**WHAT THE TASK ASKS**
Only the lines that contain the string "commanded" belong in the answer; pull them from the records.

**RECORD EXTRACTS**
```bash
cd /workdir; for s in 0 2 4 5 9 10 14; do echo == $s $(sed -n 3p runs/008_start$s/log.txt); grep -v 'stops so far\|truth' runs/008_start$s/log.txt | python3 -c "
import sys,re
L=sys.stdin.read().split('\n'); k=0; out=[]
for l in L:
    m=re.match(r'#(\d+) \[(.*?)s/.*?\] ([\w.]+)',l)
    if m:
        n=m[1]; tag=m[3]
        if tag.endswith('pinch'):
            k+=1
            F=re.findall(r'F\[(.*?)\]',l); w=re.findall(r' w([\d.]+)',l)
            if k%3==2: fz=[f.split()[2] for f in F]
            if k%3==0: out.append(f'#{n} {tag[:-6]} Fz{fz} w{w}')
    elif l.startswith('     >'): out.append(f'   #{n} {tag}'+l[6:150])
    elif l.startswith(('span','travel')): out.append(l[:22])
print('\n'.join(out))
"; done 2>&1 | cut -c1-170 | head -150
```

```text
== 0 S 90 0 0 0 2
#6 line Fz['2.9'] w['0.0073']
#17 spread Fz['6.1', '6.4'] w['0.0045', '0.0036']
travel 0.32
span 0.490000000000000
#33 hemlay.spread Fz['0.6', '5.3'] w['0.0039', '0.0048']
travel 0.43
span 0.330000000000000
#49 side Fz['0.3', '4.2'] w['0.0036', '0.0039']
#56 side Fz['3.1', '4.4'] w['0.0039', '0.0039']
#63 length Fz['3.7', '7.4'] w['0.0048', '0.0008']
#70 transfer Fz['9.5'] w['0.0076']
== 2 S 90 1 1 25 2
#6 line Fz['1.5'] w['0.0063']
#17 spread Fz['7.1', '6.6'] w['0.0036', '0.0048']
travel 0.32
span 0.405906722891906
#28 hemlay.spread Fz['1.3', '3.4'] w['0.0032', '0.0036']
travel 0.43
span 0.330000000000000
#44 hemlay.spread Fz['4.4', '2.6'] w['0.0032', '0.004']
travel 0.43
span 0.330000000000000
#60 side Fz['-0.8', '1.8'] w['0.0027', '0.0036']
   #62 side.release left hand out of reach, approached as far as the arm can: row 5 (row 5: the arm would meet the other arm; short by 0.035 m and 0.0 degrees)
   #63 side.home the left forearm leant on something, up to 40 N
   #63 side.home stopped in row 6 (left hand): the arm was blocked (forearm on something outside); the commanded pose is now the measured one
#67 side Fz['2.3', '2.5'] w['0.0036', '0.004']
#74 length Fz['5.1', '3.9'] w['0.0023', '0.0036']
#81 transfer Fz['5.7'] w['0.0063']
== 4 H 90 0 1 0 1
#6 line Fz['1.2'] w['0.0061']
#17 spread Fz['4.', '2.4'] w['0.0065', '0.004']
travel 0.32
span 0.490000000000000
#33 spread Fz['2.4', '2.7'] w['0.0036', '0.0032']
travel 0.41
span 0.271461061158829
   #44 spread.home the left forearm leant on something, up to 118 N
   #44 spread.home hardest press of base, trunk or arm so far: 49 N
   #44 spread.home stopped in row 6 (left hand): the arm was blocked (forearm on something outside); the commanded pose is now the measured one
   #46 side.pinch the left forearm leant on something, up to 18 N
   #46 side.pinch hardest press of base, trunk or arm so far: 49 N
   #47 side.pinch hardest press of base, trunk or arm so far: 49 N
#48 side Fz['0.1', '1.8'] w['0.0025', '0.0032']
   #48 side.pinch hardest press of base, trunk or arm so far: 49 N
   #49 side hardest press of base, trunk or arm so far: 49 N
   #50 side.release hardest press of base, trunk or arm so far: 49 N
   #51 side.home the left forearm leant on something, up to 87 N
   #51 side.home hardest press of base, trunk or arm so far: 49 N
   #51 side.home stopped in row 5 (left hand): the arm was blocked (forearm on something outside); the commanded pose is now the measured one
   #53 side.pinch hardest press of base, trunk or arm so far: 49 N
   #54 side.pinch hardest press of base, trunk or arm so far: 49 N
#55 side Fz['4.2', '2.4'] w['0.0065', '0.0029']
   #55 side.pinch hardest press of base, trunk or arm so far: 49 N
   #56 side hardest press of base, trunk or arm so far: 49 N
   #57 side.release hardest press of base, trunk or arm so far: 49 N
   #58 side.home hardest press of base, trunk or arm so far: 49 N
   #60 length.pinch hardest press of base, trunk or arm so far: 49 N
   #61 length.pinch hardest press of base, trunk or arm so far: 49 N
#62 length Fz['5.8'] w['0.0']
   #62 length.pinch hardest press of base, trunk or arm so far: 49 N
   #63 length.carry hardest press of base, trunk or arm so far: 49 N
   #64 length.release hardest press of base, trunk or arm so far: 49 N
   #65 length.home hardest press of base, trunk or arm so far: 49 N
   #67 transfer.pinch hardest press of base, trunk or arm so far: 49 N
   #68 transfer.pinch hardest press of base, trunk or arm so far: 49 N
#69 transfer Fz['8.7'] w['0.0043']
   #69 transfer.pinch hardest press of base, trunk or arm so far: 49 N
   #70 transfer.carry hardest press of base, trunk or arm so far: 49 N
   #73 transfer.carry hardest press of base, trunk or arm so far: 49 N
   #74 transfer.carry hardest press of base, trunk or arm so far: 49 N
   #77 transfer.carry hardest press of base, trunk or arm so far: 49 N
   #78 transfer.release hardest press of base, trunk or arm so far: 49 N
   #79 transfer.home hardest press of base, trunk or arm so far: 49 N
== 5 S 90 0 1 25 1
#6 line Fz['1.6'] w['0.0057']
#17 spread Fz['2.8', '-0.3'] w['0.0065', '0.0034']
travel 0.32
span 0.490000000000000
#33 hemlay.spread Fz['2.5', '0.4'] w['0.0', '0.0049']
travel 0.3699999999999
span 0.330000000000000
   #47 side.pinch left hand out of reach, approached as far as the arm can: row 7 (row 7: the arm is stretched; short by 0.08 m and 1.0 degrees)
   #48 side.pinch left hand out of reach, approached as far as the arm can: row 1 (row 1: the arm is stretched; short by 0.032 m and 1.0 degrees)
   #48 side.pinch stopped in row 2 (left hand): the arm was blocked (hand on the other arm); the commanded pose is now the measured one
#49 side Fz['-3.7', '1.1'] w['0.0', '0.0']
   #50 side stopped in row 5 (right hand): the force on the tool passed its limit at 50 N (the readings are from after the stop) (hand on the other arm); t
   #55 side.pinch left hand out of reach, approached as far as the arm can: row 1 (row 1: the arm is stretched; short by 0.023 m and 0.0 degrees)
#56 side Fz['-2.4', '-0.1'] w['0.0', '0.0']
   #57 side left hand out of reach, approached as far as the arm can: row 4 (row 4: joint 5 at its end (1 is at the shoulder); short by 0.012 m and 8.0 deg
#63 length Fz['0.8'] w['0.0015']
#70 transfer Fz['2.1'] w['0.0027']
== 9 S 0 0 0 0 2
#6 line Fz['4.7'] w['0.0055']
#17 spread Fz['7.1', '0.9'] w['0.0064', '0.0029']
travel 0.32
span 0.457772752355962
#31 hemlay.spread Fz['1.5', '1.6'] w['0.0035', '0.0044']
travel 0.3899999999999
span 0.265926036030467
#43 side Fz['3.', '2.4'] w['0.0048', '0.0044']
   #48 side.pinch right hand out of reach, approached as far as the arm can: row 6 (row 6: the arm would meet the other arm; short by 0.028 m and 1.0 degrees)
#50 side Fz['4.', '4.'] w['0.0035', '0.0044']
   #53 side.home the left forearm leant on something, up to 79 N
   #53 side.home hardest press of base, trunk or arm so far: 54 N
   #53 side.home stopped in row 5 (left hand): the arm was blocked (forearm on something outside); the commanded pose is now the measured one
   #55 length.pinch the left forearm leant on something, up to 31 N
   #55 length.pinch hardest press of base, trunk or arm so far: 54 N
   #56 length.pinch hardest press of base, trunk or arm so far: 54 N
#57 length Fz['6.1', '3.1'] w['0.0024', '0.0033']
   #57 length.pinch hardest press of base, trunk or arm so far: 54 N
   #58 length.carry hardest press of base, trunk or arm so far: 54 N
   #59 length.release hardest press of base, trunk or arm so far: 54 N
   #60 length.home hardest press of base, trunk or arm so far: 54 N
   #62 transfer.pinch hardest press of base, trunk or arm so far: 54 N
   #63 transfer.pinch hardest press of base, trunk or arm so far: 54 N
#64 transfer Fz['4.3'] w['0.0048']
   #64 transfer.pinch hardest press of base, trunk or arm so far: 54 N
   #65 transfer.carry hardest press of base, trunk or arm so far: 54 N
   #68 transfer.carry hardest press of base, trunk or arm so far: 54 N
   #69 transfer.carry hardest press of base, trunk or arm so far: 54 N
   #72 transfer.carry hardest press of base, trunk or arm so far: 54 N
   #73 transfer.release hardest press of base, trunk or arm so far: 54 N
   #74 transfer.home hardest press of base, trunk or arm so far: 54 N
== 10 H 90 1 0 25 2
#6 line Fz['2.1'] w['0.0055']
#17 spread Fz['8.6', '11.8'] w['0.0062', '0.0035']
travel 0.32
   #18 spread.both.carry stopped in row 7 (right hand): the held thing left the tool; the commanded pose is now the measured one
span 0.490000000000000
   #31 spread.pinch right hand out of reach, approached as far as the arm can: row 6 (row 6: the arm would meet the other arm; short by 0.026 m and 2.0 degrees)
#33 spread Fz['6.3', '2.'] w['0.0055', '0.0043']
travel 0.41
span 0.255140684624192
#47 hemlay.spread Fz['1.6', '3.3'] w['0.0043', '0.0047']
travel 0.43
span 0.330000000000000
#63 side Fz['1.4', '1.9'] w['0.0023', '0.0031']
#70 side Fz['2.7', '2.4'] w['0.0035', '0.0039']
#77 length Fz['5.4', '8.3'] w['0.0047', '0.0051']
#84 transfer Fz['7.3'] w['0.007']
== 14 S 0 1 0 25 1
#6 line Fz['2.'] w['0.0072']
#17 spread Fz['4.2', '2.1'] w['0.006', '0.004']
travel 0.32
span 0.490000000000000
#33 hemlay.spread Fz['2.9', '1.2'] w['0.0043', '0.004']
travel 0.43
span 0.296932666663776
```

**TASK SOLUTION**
   #63 side.home stopped in row 6 (left hand): the arm was blocked (forearm on something outside); the commanded pose is now the measured one
   #44 spread.home stopped in row 6 (left hand): the arm was blocked (forearm on something outside); the commanded pose is now the measured one
   #51 side.home stopped in row 5 (left hand): the arm was blocked (forearm on something outside); the commanded pose is now the measured one
   #48 side.pinch stopped in row 2 (left hand): the arm was blocked (hand on the other arm); the commanded pose is now the measured one
   #53 side.home stopped in row 5 (left hand): the arm was blocked (forearm on something outside); the commanded pose is now the measured one
   #18 spread.both.carry stopped in row 7 (right hand): the held thing left the tool; the commanded pose is now the measured one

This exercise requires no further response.